Dapat melaksanakan asuhan keperawatan pada Ny. E dengan Abses Femur Dextra di

ruang Dahlia RSUD Abdul Wahab Sjahranie Samarinda.

2. Tujuan khusus :
a) Dapat melaksanakan pengkajian keperawatan pada pasien dengan Abses Femur

Dextra dengan benar.

b) Dapat menganalisa dan merumuskan diagnosa keperawatan pada pasien


dengan Abses Femur Dextra dengan benar.

c) Dapat melaksanakan intervensi keperawatan pada pasien dengan Abses Femur

Dextra dengan benar.


d) Dapat melaksanakan implementasi pada pasien dengan Abses Femur Dextra
dengan benar.
e) Dapat melakukan evaluasi pada klien dengan Abses Femur Dextra dengan

benar.
f) Membahas kesenjangan yang ada dalam melaksanakan asuhan keperawatan

pada pasien dengan Abses Femur Dextra dengan benar.


g) Dapat mengetahui faktor pendukung dan penghambat dalam pengelolaan

kasus dengan Abses Femur Dextra dengan benar.


BAB II

TINJAUAN TEORI

A. Definisi Abses
Abses adalah infeksi bakteri setempat yang ditandai dengan pengumpulan pus

(bakteri,jaringan nekrotik dan sel darah putih) (Smelltzer at.al, 2001: 496).

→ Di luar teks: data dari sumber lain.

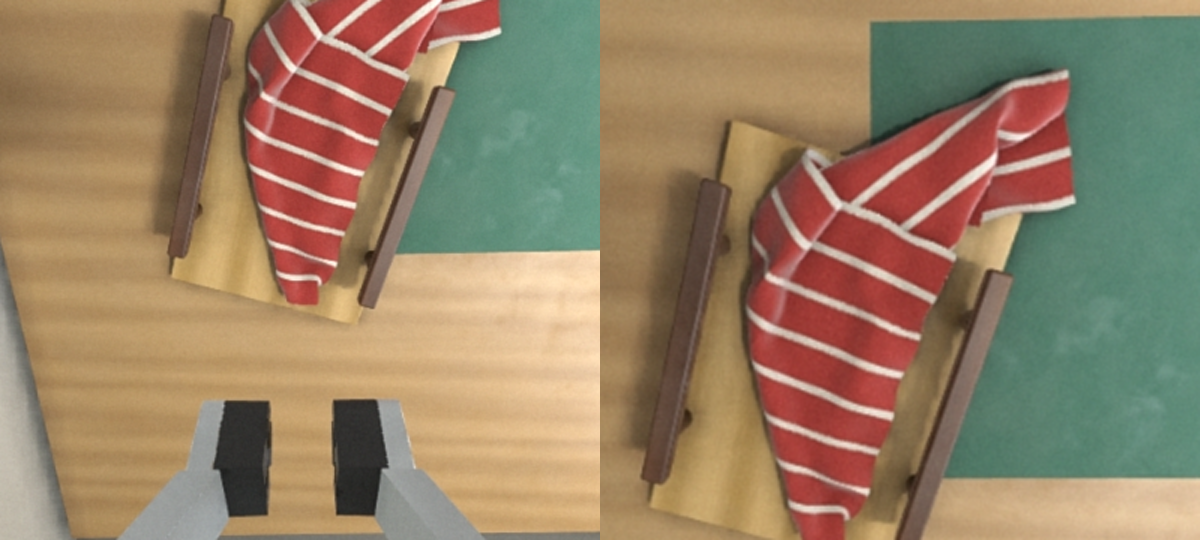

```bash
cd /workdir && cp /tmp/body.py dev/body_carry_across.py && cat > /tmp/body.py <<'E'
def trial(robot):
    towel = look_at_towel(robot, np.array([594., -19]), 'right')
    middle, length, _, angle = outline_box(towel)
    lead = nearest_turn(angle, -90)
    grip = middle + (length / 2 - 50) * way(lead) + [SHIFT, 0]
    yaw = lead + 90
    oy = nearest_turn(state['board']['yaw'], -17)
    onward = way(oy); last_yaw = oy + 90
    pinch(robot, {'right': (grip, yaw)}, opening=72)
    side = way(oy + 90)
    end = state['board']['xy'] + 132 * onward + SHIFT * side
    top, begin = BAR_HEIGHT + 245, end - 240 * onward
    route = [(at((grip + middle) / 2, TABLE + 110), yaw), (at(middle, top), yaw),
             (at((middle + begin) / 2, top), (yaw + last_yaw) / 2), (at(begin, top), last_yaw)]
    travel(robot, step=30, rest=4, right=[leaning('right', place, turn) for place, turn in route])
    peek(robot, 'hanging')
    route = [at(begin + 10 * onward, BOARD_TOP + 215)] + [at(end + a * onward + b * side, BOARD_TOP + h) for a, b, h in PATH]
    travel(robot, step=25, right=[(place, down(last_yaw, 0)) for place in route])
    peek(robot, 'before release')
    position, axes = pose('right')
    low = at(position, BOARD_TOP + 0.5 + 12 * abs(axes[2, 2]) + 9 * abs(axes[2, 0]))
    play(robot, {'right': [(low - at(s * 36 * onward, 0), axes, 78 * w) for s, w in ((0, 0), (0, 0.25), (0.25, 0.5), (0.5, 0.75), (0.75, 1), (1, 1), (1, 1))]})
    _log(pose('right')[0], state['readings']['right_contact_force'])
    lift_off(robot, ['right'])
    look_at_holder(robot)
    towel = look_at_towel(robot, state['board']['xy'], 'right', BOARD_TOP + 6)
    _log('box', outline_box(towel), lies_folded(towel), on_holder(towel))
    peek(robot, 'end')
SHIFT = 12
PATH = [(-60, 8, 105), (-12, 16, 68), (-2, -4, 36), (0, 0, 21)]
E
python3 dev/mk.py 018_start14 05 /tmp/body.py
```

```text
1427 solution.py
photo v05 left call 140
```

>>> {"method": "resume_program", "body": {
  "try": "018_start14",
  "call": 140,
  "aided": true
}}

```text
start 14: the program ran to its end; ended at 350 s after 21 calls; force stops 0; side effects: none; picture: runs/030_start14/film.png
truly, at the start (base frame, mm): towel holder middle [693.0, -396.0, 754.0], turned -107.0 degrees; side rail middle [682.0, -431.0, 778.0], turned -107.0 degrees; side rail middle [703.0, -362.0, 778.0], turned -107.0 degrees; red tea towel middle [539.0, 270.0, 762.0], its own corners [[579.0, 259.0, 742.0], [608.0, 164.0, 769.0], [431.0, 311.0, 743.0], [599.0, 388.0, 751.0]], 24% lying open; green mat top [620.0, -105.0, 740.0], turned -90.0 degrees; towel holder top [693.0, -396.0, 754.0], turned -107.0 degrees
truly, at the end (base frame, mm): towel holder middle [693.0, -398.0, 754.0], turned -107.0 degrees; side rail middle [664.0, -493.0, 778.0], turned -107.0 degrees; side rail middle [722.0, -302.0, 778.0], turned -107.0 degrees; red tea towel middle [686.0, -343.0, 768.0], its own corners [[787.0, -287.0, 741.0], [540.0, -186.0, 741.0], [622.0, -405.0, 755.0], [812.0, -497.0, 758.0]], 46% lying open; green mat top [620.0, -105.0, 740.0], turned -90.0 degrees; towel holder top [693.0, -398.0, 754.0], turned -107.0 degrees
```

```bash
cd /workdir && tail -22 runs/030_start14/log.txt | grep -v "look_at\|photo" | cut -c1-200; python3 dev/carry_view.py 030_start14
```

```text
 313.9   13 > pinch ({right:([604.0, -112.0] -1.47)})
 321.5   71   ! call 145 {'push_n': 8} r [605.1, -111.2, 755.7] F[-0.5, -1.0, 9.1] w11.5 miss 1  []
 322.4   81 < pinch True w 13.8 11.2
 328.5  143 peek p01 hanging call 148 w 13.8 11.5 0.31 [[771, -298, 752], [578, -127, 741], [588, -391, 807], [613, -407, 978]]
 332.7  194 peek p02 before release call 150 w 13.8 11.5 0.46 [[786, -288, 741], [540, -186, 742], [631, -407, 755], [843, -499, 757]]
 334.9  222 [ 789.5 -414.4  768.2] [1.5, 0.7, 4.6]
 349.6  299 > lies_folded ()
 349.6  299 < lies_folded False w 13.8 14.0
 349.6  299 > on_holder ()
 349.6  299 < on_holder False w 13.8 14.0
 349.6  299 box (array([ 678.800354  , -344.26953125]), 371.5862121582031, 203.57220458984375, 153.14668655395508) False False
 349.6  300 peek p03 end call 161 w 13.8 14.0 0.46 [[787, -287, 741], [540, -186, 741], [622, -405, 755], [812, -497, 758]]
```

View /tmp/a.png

Abses adalah kumpulan nanah (netrofil yang telah mati yang terakumulasi disebuah

kavitas jaringan karena adanya proses infeksi). Proses ini merupakan reaksi perlindungan
oleh jaringan untuk mencegah penyebaran/perluasan infeksi kebagian lain dari tubuh.

(http://id.wikipedia.org/wiki/abses).

B. Etiologi
Sebagian besar abses disebabkan karena infeksi, baik karena mikroba (bakteri, parasit,

jamur) atau karena benda asing misalnya adanya serpihan benda tajam yang tertanam di

bawah kulit. Abses steril kadang-kadang bentuk yang lebih ringan dari proses yang sama

bukan disebabkan oleh bakteri, tetapi oleh non-hidup iritan seperti obat-obatan. Jika

menyuntikkan obat seperti penisilin tidak diserap, itu tetap tempat itu disuntikkan dan

dapat menyebabkan iritasi yang cukup untuk menghasilkan abses steril. Seperti abses steril

karena tidak ada infeksi yang terlibat. Abses steril cukup cenderung berubah menjadi keras,

padat benjolan karena mereka bekas luka, bukan kantong-kantong sisa nanah.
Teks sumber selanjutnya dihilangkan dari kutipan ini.